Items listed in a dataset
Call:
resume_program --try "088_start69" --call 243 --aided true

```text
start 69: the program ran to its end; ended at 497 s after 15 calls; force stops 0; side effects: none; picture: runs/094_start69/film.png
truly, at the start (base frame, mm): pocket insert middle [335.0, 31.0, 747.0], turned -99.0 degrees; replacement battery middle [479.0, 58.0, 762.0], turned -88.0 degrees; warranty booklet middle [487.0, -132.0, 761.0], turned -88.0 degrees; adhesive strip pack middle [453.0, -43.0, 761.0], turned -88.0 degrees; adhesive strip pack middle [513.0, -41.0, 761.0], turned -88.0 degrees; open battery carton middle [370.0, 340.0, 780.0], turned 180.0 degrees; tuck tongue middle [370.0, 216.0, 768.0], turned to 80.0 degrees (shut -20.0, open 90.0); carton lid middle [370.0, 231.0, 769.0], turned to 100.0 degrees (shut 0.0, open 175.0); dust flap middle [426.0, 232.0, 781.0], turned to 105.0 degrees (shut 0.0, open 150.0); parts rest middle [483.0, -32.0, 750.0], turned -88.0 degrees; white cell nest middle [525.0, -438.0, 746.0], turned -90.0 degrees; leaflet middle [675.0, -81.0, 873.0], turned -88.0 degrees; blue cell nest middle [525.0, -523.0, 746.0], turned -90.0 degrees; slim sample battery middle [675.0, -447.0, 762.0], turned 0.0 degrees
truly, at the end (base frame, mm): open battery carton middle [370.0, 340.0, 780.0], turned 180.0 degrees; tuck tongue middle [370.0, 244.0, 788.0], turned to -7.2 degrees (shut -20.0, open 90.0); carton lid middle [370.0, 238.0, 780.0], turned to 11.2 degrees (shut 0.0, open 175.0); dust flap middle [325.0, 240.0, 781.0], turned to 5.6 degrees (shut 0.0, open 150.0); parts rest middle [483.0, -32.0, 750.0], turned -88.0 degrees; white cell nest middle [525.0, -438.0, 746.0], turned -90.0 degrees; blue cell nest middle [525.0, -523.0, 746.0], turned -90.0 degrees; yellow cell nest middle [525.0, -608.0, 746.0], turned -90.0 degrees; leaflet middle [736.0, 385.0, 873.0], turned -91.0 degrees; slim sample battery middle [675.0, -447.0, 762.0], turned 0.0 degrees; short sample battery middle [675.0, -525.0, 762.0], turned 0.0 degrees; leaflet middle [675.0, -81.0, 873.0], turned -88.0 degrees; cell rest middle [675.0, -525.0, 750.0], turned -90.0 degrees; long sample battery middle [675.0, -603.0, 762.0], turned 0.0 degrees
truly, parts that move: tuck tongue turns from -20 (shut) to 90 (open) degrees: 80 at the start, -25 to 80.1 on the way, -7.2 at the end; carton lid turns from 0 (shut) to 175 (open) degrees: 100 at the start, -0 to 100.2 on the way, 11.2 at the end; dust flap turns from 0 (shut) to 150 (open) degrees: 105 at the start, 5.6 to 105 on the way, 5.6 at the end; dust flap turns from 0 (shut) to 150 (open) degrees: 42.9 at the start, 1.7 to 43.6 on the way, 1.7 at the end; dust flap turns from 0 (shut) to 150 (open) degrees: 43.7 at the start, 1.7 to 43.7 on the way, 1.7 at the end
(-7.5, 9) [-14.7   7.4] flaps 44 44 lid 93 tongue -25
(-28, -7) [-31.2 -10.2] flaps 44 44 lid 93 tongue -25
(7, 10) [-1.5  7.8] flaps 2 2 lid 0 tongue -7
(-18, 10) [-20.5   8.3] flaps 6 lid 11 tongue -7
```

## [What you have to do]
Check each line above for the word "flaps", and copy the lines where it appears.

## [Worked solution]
(-7.5, 9) [-14.7   7.4] flaps 44 44 lid 93 tongue -25
(-28, -7) [-31.2 -10.2] flaps 44 44 lid 93 tongue -25
(7, 10) [-1.5  7.8] flaps 2 2 lid 0 tongue -7
(-18, 10) [-20.5   8.3] flaps 6 lid 11 tongue -7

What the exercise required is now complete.